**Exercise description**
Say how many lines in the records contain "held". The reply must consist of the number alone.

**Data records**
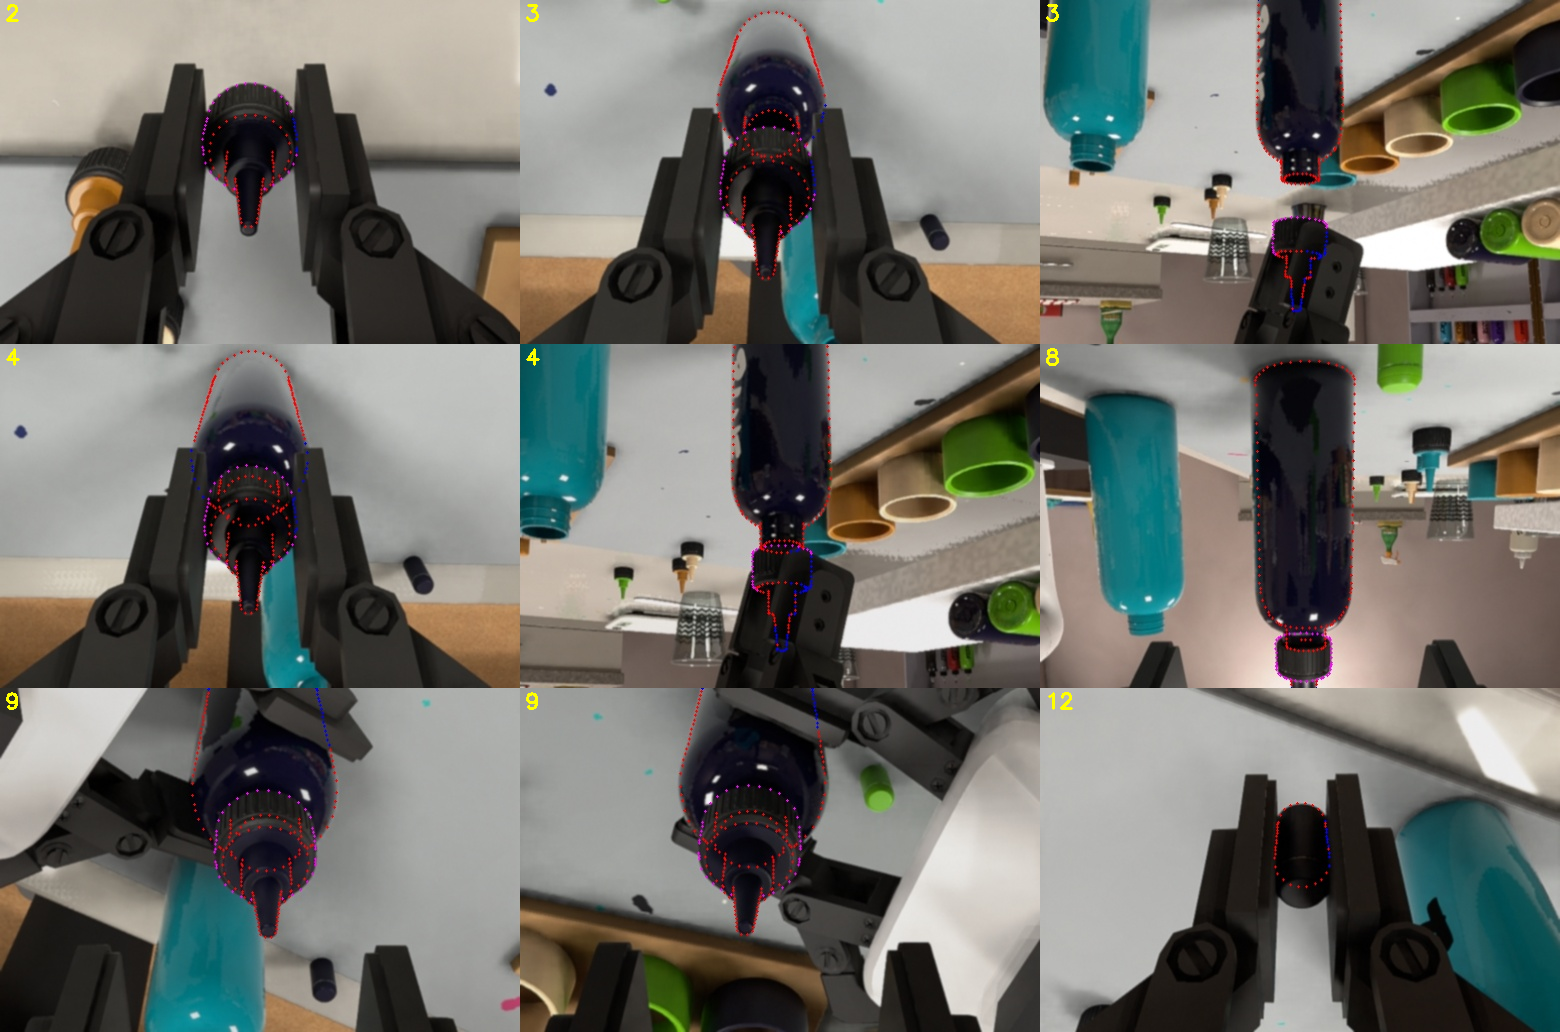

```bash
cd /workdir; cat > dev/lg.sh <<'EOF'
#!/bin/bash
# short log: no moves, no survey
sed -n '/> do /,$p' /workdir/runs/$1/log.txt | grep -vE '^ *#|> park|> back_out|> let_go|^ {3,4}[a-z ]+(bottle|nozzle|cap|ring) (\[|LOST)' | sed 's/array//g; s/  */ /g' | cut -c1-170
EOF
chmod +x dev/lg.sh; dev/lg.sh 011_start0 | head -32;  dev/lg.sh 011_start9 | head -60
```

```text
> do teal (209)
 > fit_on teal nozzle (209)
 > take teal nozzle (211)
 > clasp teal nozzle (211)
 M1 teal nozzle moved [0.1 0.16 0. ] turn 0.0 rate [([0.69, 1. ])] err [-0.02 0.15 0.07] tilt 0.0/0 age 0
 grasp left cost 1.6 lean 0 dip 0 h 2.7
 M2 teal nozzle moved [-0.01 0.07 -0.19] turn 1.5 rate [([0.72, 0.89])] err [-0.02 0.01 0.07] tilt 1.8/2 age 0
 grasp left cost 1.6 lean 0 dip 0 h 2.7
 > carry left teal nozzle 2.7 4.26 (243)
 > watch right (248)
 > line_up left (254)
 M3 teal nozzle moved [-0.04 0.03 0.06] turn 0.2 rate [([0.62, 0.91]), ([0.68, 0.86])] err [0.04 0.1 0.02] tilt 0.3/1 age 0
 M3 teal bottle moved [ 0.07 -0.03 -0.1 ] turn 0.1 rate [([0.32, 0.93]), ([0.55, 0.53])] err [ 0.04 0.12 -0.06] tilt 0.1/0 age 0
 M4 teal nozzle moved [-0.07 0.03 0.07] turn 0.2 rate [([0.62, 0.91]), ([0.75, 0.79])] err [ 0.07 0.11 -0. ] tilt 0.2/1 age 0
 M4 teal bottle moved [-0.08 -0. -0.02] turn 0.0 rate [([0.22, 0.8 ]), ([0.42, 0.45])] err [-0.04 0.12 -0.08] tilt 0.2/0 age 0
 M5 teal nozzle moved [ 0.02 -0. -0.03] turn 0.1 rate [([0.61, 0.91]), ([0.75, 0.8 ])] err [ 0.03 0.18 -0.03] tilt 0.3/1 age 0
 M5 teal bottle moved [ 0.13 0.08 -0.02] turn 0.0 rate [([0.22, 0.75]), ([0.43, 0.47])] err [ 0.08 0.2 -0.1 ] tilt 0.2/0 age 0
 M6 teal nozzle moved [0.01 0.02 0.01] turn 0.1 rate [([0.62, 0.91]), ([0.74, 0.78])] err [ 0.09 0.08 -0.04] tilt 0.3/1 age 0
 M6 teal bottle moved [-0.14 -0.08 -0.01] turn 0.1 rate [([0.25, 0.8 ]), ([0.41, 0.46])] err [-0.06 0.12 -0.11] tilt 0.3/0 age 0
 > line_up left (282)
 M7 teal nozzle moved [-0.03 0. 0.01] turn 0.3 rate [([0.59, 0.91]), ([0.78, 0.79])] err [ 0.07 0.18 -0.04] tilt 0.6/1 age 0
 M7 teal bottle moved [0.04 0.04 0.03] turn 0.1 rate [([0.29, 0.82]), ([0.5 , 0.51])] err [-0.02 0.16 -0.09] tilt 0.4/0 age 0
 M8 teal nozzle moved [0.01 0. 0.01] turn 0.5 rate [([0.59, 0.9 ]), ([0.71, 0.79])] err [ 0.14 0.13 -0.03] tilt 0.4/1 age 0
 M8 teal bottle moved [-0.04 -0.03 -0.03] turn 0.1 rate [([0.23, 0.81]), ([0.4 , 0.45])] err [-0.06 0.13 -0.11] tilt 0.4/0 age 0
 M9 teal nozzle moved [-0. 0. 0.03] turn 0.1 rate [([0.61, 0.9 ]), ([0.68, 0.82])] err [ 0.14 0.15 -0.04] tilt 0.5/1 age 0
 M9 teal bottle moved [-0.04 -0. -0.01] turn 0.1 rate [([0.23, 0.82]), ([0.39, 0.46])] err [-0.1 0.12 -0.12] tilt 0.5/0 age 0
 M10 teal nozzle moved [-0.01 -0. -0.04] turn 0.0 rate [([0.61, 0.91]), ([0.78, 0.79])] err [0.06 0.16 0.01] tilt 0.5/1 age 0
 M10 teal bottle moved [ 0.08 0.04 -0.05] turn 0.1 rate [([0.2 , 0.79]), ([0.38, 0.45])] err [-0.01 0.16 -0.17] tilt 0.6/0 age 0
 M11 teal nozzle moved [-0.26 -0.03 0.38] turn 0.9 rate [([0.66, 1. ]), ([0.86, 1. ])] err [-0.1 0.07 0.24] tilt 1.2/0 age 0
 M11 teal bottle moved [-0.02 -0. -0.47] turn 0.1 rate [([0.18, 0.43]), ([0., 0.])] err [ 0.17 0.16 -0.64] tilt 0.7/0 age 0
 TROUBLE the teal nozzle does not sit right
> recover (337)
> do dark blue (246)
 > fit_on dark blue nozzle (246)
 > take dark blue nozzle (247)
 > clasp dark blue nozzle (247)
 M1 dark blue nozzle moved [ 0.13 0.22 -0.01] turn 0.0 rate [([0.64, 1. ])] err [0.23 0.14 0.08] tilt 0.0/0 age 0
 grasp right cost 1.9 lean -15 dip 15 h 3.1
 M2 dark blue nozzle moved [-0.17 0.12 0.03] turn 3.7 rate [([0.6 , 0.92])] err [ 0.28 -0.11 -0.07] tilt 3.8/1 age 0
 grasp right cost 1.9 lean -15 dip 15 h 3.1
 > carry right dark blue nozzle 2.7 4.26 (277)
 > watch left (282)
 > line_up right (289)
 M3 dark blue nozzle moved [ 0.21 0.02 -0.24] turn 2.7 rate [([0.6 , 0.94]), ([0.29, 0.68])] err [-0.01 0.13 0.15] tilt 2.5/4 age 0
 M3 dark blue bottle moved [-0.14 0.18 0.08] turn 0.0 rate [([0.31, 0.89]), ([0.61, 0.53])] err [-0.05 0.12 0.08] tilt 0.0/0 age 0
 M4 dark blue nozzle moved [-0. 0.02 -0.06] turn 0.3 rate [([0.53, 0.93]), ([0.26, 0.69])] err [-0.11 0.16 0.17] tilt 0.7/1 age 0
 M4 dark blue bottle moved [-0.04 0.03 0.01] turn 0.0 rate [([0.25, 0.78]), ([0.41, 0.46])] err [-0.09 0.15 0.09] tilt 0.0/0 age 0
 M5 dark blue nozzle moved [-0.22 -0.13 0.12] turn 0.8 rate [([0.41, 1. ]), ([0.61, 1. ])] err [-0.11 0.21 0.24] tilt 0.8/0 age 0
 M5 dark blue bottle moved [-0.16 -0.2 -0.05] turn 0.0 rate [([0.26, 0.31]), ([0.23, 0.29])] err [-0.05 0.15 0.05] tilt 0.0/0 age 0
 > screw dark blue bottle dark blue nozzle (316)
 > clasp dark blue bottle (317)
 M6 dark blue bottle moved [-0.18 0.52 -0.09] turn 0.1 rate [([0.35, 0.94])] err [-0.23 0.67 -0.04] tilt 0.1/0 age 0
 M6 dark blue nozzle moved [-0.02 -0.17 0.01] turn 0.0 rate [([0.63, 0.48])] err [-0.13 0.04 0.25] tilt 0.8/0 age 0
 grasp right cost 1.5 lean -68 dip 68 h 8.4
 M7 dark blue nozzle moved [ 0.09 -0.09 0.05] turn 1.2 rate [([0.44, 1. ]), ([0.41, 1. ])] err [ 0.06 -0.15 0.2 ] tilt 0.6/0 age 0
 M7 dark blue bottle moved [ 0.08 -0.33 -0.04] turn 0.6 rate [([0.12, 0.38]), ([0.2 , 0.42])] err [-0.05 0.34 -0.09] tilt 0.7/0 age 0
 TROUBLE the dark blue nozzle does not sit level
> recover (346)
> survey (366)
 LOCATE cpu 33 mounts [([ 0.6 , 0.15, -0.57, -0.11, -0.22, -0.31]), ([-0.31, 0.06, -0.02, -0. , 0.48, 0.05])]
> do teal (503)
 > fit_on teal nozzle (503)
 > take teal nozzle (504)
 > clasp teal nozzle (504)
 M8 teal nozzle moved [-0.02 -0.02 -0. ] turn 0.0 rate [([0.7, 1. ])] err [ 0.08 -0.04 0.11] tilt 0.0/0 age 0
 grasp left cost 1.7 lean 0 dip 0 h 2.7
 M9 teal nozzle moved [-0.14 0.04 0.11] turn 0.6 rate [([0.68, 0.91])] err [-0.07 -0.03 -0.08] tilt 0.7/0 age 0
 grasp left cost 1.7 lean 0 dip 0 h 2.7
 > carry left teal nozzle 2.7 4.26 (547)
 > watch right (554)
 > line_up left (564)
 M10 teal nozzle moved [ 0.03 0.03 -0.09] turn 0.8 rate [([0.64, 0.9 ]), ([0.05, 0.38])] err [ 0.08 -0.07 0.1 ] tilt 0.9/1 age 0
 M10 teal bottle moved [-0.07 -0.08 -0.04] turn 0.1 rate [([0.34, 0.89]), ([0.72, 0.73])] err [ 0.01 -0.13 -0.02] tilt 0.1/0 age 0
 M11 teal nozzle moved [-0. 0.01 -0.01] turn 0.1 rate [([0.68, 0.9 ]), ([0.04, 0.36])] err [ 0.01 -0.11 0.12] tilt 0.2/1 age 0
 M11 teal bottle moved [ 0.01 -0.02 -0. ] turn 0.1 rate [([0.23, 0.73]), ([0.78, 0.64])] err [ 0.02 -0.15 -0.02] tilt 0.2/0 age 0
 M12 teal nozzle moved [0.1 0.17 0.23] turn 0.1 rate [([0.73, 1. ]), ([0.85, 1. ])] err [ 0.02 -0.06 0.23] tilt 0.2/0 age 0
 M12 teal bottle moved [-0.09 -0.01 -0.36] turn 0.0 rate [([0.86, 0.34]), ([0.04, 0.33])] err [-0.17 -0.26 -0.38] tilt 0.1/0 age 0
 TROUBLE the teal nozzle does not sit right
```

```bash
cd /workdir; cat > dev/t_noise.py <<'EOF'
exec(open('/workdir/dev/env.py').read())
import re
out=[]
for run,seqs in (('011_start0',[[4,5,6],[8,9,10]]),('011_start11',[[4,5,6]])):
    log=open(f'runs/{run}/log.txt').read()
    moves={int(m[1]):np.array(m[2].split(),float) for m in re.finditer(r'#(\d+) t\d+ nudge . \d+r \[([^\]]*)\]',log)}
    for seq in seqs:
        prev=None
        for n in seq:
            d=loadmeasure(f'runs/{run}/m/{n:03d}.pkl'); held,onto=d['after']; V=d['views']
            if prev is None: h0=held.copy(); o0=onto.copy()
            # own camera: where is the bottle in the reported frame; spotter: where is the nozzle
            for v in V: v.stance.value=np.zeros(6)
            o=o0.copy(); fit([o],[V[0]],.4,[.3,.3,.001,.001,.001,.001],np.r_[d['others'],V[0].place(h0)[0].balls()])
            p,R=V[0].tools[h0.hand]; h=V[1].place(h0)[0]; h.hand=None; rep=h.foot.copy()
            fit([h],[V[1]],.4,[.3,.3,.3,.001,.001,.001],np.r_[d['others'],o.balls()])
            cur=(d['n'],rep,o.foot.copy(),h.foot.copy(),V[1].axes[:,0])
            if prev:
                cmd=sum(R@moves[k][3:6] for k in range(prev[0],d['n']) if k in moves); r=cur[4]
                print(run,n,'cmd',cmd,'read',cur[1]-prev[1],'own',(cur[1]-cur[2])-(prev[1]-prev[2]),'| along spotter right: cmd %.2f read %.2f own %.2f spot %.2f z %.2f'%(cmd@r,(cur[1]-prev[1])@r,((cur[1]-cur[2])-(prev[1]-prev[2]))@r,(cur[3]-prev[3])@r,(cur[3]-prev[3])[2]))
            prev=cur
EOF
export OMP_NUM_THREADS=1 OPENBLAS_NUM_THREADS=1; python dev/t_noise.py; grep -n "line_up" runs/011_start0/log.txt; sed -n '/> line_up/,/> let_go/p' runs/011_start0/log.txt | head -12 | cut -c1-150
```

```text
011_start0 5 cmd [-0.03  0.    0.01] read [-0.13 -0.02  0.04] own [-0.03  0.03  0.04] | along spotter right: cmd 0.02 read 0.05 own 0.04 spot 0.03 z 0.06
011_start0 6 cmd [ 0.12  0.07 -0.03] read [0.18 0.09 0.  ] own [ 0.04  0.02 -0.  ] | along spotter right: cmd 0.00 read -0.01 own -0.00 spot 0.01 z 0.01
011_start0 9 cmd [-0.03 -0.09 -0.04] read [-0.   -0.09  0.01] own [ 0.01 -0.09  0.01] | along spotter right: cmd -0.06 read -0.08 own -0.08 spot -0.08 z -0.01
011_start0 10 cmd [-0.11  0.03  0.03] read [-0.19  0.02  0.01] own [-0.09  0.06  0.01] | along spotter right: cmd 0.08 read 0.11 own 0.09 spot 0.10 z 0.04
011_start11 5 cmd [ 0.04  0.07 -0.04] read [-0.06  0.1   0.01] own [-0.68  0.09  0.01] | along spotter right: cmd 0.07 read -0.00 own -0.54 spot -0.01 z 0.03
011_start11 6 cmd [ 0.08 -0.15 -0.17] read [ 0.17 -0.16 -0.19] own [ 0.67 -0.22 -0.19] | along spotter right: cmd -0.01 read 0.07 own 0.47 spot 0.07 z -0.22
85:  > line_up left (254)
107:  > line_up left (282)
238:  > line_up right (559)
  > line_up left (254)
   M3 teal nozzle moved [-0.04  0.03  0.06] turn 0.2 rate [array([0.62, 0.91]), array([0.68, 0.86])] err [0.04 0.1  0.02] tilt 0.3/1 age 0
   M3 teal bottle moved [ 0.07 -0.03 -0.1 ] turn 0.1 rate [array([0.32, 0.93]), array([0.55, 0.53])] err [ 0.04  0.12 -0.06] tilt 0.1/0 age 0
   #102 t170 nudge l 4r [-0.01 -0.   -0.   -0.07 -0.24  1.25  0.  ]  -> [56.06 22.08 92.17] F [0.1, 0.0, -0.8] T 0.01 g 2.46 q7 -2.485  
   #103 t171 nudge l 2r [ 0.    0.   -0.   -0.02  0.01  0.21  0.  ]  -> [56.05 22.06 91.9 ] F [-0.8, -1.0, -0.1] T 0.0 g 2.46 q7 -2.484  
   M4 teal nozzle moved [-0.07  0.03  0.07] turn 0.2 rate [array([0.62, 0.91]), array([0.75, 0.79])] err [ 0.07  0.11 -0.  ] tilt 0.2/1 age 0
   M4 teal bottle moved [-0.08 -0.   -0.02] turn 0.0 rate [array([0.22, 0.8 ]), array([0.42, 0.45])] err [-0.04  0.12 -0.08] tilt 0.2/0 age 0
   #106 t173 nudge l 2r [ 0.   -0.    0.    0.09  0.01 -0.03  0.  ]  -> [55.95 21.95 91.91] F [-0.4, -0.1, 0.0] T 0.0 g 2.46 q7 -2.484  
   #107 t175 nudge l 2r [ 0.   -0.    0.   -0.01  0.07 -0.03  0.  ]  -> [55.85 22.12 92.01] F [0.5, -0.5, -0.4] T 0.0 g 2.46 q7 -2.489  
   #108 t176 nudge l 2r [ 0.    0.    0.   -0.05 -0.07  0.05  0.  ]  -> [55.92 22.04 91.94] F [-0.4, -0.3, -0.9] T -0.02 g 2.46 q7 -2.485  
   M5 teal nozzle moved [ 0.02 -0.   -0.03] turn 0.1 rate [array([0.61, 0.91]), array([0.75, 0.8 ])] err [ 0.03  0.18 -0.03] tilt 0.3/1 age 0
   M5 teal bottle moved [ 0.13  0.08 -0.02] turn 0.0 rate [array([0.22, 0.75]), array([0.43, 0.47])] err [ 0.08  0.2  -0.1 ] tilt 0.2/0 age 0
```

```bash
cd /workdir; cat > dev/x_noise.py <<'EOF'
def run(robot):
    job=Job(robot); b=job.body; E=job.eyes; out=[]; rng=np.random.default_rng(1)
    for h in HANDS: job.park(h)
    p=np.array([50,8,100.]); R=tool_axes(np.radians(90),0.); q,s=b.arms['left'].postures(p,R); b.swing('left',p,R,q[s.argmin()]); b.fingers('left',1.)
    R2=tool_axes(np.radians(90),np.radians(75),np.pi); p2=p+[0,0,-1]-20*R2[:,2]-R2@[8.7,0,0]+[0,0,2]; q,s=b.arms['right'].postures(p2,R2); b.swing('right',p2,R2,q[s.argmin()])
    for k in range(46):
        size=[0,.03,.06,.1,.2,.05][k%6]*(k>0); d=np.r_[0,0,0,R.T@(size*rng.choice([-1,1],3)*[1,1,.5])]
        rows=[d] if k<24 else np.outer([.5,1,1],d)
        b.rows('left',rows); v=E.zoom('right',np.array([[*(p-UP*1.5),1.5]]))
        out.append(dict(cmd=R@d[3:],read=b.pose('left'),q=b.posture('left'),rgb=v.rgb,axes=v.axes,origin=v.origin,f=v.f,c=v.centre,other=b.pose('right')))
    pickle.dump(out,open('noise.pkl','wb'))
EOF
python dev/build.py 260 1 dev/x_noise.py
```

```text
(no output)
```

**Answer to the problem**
2